Mehr als ein Tarifkonflikt

Streik und Privatisierung bei der Deutschen Bahn AG

Im Anschluss an den Beitrag in ak 519 zeigen die nachfolgenden Thesen, welche Ursachen dem aktuellen Tarifkonflikt zwischen der Gewerkschaft Deutscher Lokomotivführer (GDL) und der Deutschen Bahn (DB) zugrunde liegen, welche Rolle die Akteure spielen und in welchem Verhältnis der Konflikt zur Auseinandersetzung um die angestrebte Kapitalprivatisierung der DB steht. Sie sind von der ak-Redaktion leicht gekürzt und bearbeitet worden.

1. Das DB-Management möchte mit aller Gewalt die Privatisierung durchdrücken und hat auf der Jagd nach der "Börsenfähigkeit" in den letzten Jahren die Einkommen und Arbeitsbedingungen der Beschäftigten massiv verschlechtert.

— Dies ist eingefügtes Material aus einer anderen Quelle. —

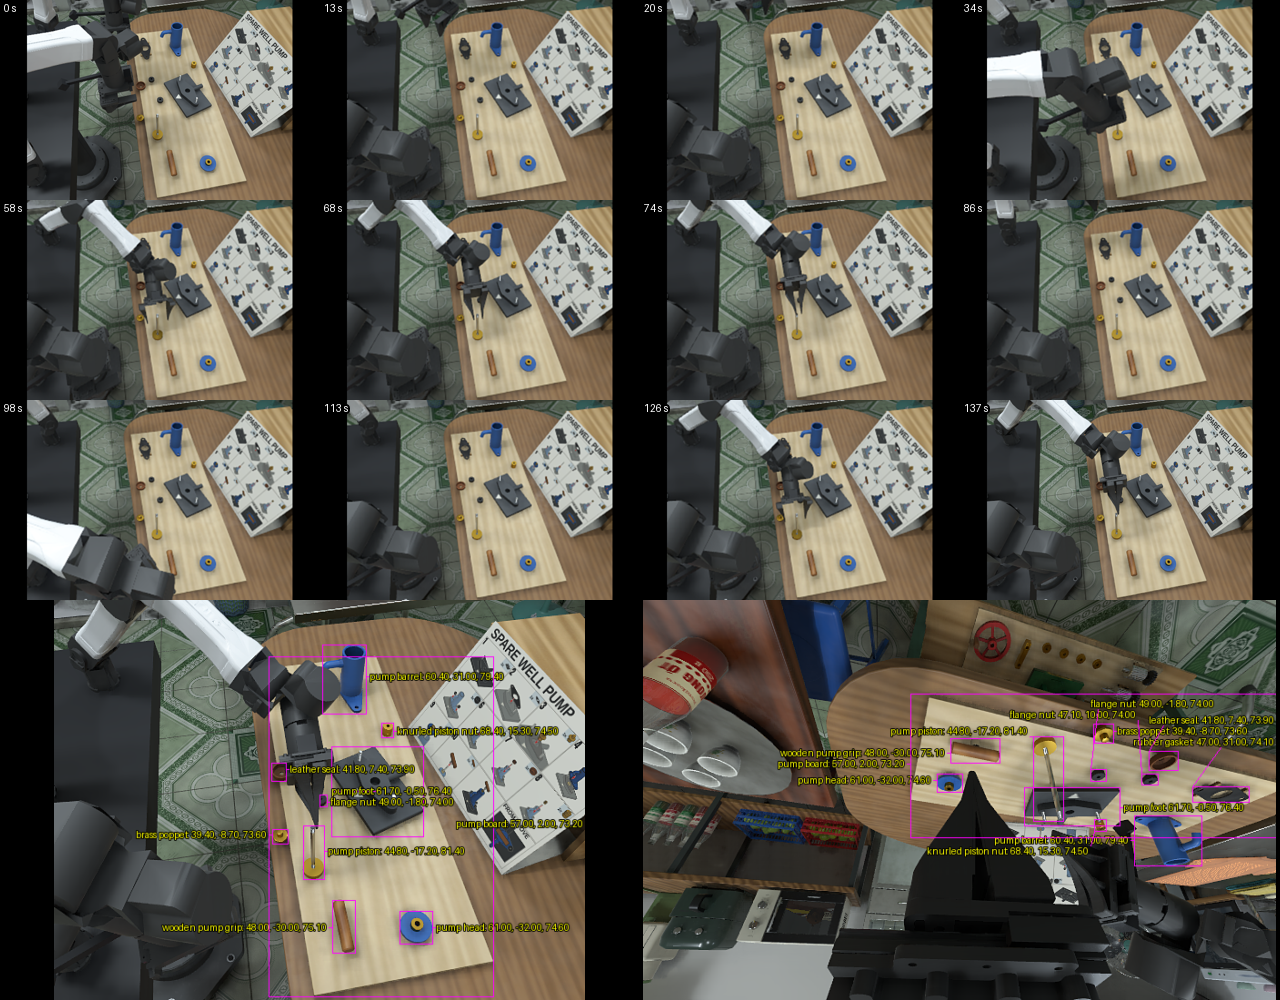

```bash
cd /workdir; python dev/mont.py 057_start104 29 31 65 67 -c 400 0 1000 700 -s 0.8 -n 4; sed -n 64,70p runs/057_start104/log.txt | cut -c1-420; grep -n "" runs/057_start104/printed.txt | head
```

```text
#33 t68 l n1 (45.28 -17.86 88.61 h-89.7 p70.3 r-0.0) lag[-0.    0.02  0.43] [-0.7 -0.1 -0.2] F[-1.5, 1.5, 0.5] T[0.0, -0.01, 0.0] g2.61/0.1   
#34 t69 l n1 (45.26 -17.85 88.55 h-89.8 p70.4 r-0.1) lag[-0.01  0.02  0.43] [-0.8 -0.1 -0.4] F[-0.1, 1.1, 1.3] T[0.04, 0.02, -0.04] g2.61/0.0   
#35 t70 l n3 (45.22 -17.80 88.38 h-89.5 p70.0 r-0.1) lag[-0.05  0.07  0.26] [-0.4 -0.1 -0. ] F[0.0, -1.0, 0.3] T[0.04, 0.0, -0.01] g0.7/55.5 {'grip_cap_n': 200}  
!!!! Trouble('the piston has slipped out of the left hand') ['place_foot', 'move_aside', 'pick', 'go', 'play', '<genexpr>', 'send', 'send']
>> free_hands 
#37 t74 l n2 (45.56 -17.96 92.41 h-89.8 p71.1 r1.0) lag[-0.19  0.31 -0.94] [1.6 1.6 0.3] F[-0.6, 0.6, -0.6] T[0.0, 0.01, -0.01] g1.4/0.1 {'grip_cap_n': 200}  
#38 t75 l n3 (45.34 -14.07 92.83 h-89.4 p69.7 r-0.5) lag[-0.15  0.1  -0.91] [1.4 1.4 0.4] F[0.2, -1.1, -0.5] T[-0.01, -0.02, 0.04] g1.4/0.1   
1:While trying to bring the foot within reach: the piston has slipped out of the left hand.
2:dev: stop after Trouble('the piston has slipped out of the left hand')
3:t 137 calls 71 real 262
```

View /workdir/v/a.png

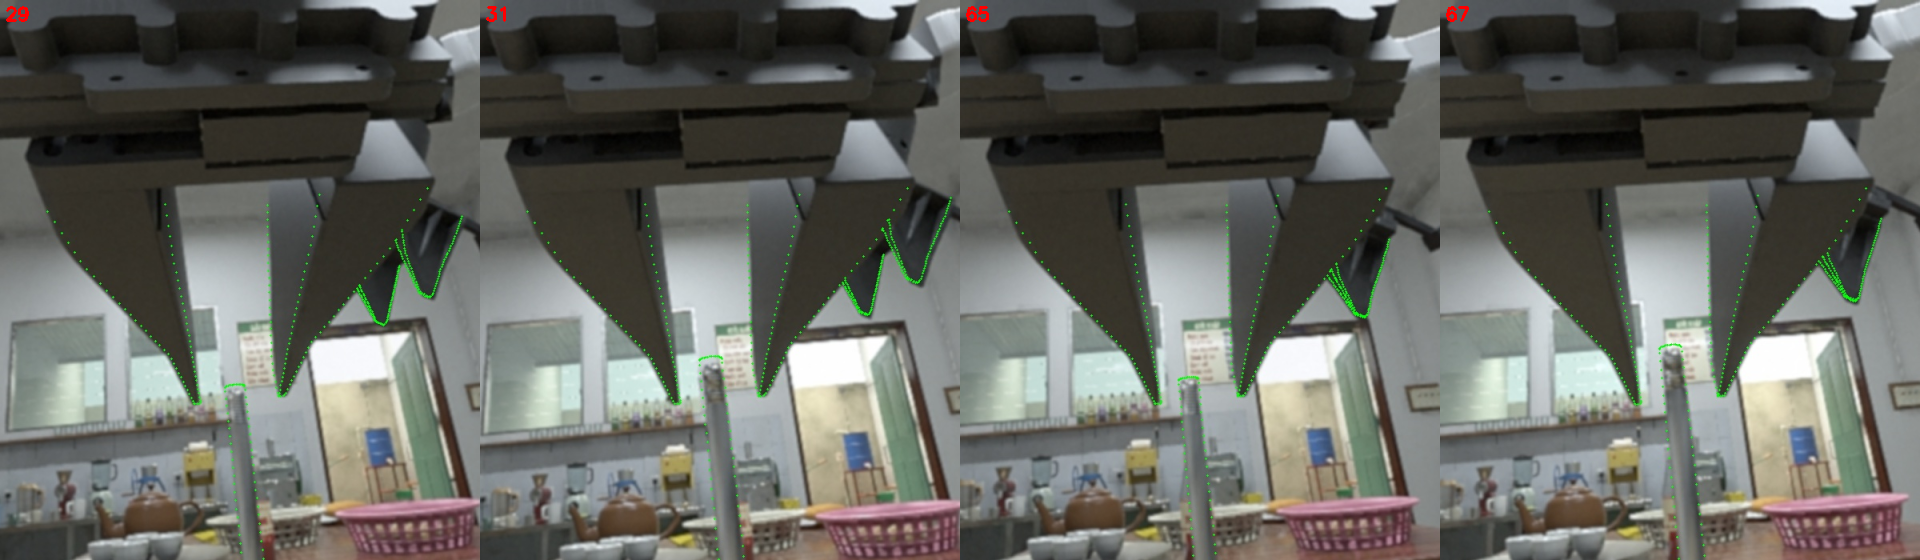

Schon der Tarifvertrag zur Beschäftigungssicherung (BeSiTV) Anfang 2005 hatte viele Haken und Ösen und wurde von den EisenbahnerInnen vor allem mit Lohnopfern, Arbeitszeitverlängerung und Urlaubskürzung bezahlt. Bei zunehmendem Personalabbau auf allen Ebenen wird ein reibungsloser Betriebsablauf immer schwieriger. EisenbahnerInnen aus den unterschiedlichsten Bereichen beklagen, dass viele für eine langfristige Substanzerhaltung notwendige Investitionen und Anschaffungen zurückgestellt wurden, um auf dem Papier die "Börsenfähigkeit" des Konzerns herzustellen. Die vom Bahnmanagement verordneten Einsparungen bei Mensch und Material wirken sich kontraproduktiv und ökologisch schädlich aus. So wurden Arbeitsplätze und Kapazitäten bei der Güterverkehrssparte Railion inzwischen so weit abgebaut, dass Railion an der Kapazitätsgrenze angekommen ist und zusätzlicher Nachfrage oftmals nicht nachkommen kann.

2. Die Unzufriedenheit in allen Bereichen der Bahn hat sich bei der diesjährigen Tarifrunde in einer hohen Kampfbereitschaft ausgedrückt.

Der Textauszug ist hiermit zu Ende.